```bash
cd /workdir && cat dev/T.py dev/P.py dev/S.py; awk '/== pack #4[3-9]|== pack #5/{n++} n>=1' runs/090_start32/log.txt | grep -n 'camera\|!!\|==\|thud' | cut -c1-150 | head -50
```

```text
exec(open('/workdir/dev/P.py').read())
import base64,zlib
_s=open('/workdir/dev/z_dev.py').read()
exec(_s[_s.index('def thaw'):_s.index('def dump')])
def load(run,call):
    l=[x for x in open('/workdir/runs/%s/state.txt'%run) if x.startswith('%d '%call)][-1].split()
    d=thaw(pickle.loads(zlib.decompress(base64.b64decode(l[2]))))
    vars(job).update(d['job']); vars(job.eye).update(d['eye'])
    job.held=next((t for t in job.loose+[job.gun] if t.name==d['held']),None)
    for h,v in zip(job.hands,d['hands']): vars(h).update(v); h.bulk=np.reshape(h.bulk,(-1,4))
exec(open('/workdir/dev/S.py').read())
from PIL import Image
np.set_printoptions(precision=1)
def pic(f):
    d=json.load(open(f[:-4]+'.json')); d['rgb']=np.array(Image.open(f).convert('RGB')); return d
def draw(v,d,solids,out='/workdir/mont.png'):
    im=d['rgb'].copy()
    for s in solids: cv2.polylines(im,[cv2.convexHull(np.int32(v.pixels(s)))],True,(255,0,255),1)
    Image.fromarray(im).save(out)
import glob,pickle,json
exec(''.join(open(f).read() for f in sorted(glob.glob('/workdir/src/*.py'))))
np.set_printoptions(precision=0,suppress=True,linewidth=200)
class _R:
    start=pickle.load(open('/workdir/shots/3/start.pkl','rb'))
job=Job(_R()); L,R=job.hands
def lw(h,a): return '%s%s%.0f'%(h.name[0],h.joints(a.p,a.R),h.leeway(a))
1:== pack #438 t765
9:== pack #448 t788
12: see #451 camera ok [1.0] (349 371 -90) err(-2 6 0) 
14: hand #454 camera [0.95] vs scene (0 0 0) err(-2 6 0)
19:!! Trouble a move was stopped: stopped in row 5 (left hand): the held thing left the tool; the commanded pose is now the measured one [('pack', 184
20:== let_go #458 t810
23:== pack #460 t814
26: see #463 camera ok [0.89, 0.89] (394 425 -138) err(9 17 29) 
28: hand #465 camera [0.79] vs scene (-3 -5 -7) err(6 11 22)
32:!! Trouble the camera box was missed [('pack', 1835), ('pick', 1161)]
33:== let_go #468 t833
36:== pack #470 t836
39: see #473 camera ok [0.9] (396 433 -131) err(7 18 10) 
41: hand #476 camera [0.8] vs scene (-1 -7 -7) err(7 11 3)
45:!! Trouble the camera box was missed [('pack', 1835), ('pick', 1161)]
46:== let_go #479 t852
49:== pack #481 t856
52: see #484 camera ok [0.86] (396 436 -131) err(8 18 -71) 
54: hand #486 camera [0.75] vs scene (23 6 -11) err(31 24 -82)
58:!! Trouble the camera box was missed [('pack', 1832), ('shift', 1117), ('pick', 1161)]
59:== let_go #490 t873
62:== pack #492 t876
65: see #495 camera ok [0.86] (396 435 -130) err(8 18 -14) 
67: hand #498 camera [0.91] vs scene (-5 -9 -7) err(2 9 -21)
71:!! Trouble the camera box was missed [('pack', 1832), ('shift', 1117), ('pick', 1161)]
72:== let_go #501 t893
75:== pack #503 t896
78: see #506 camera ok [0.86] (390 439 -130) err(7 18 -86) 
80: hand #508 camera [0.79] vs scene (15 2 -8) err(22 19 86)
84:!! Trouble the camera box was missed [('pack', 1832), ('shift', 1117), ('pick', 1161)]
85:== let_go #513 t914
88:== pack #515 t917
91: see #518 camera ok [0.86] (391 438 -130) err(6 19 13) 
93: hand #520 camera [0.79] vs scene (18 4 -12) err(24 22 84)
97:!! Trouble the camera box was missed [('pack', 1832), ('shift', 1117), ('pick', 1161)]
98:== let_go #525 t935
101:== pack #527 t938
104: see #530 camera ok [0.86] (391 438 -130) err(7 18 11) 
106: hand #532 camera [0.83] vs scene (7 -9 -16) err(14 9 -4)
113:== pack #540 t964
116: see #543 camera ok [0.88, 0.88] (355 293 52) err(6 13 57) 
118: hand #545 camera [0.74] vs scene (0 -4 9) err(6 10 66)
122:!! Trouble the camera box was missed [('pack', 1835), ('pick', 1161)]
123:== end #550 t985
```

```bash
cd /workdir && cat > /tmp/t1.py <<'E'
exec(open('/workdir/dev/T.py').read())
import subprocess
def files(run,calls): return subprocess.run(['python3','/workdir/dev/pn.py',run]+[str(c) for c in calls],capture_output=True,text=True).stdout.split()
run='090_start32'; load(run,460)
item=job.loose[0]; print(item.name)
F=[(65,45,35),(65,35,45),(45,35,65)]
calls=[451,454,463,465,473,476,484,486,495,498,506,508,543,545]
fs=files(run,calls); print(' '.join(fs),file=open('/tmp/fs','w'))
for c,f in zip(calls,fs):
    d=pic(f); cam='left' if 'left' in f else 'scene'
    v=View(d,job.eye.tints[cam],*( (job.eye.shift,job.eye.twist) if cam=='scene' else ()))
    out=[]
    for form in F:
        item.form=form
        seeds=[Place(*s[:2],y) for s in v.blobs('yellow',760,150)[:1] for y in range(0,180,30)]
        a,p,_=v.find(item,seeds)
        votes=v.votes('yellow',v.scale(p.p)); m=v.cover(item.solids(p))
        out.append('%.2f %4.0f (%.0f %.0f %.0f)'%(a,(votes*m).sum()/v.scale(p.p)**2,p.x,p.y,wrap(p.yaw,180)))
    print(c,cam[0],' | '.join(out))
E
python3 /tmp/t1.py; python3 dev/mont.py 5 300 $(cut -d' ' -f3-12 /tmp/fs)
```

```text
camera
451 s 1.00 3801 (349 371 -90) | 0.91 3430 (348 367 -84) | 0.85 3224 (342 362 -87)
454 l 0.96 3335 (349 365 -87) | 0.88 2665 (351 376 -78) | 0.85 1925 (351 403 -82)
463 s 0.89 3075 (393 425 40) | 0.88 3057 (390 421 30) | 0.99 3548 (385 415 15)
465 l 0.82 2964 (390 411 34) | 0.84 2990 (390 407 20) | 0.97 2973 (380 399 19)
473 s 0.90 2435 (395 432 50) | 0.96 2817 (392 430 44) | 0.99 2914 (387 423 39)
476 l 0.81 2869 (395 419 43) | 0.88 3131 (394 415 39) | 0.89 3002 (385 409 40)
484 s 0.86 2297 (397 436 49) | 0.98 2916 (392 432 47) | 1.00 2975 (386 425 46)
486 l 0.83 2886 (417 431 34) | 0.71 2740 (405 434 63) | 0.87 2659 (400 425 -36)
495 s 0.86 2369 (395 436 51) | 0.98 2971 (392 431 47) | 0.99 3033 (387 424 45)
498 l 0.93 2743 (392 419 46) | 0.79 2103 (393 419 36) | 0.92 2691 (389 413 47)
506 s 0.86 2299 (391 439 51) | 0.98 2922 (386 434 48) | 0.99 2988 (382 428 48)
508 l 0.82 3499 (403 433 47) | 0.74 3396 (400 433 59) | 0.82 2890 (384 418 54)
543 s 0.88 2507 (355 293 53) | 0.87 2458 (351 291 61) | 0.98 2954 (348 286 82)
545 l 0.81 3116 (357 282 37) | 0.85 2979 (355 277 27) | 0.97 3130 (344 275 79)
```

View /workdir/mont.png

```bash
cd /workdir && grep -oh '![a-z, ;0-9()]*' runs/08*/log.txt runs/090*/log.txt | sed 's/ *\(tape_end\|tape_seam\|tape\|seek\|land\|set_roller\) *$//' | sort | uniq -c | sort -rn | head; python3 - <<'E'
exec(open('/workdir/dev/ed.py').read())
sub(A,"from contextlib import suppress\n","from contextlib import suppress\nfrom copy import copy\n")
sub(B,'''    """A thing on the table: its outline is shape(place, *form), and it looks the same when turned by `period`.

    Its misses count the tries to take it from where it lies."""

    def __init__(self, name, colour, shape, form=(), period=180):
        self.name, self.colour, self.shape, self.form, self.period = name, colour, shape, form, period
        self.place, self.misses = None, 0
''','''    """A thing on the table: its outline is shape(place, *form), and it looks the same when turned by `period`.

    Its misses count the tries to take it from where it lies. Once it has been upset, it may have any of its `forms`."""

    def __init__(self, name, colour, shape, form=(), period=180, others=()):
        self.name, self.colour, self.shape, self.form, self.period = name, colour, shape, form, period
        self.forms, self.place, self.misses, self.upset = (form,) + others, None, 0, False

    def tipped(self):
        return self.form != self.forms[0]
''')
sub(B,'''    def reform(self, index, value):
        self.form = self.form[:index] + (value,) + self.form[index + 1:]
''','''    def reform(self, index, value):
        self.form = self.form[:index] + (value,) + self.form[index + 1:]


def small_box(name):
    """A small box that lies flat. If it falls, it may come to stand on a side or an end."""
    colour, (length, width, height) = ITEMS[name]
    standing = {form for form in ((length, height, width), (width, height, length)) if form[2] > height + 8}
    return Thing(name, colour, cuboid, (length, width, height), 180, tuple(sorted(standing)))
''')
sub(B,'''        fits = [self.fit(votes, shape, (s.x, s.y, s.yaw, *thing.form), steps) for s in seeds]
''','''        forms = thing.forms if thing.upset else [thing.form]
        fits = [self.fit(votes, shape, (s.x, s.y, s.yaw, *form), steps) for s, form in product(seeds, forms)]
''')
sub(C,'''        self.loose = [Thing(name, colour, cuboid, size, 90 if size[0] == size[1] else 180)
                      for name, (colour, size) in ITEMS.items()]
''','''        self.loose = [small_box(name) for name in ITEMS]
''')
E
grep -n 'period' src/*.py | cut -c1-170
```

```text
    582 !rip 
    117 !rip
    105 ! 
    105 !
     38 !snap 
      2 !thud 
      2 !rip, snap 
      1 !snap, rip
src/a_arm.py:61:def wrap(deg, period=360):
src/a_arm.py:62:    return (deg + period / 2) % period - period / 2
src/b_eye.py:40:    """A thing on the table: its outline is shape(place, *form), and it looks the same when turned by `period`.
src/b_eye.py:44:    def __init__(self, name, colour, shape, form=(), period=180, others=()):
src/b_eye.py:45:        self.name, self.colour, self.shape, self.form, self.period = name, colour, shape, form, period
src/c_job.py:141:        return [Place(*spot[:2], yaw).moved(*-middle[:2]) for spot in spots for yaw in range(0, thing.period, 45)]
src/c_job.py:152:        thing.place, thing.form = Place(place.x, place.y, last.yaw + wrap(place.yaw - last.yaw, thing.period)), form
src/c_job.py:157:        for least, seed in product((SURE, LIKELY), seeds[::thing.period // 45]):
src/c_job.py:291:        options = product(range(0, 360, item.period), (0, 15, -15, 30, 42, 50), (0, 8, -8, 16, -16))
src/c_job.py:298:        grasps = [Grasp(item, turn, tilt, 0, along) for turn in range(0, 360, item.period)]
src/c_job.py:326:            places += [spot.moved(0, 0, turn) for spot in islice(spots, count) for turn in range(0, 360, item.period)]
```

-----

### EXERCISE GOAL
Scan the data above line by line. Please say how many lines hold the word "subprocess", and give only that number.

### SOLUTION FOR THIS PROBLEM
2